Dahl badgered his wife into getting well, pressing her to walk, holding things out of her reach until she managed to ask for them and arranging for hours of physical and speech therapy. She learned to read again. Six months after her brain operation, Ms. Neal gave birth to a healthy daughter, and Dahl insisted that a brace be taken off her shoes.

Early in 1967 Dahl announced that she was ready to perform and that she would give a speech in New York that spring at a charity dinner for brain-damaged children. Terrified, Ms. Neal worked day after day to memorize the speech, which she delivered to thundering applause. As she wrote in her autobiography, “I knew at that moment that Roald the slave driver, Roald the bastard, with his relentless scourge, Roald the Rotten, as I had called him more than once, had thrown me back into the deep water. Where I belonged.”

A few months later Frank Gilroy and Ulu Grosbard, the writer and director of “The Subject Was Roses,” flew to Great Missenden. “We didn’t know whether she could memorize a line,” Mr. Grosbard said after “The Subject Was Roses” was finished. “The memory element was the uncertain one. But when we started to shoot, she hit her top level.”

The story of Ms. Neal’s illness and recovery was made into a television movie in 1981, with Glenda Jackson and Dirk Bogarde playing Pat and Roald. Two years later, Ms. Neal and Dahl were divorced after Ms. Neal discovered that her husband had been having a long affair with one of her best friends. Dahl died in 1990.

Ms. Neal is survived by her children Tessa, Ophelia, Theo and Lucy; a brother, Pete Neal; a sister, Margaret Ann VandeNoord; 10 grandchildren and step grandchildren, and a great-grandchild.

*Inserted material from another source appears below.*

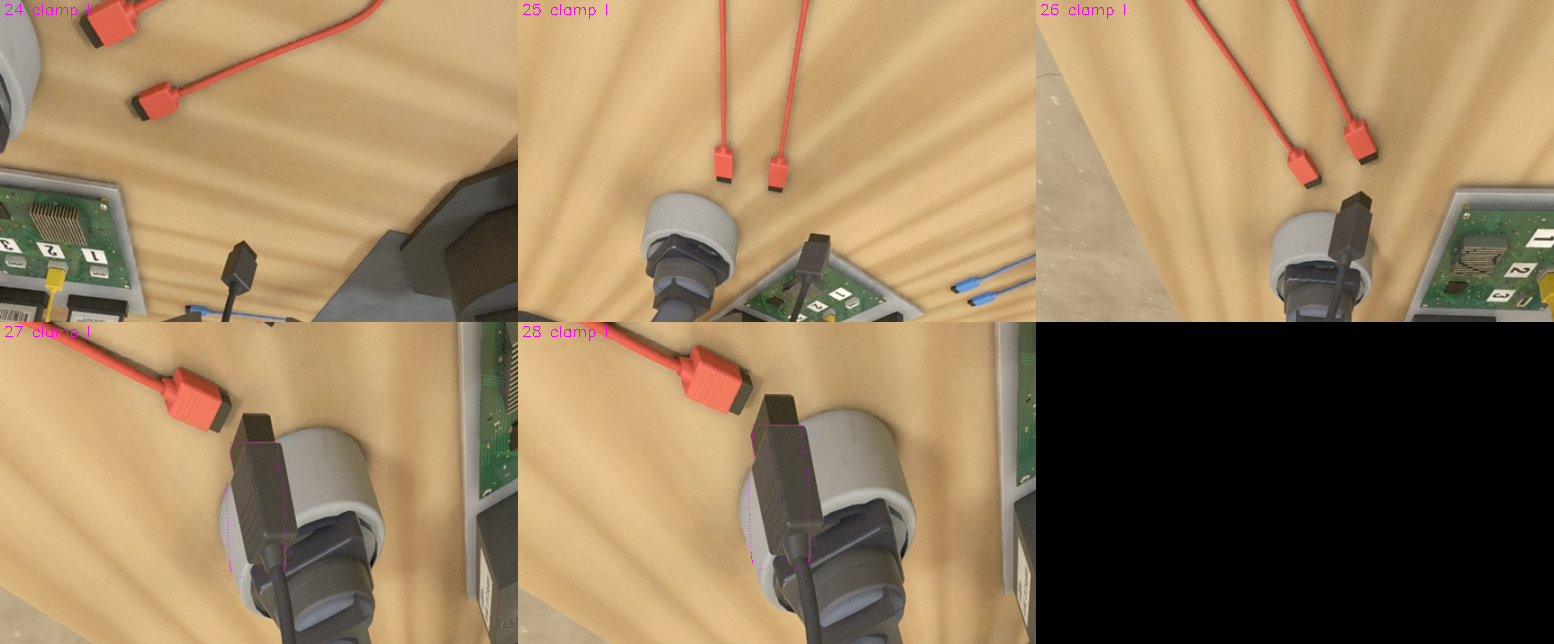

In her later years Ms. Neal was often seen in guest roles in television series like “Little House on the Prairie” and “Murder, She Wrote.” In 1999 she had a small role as the title character — a wealthy Southern dowager who commits suicide — in Robert Altman’s comedy “Cookie’s Fortune.”

Ms. Neal also put much time and energy into raising money for brain injured children and adults and establishing the Patricia Neal Rehabilitation Center in Knoxville, Tenn. In dozens of speaking engagements, she demonstrated that a brain injury was not necessarily the end of life or of joy.

“I can’t see from one eye,” she said in 1988. “I’ve been paralyzed. I’ve fallen down and broken a hip. Stubbornness gets you through the bad times. You don’t give in.”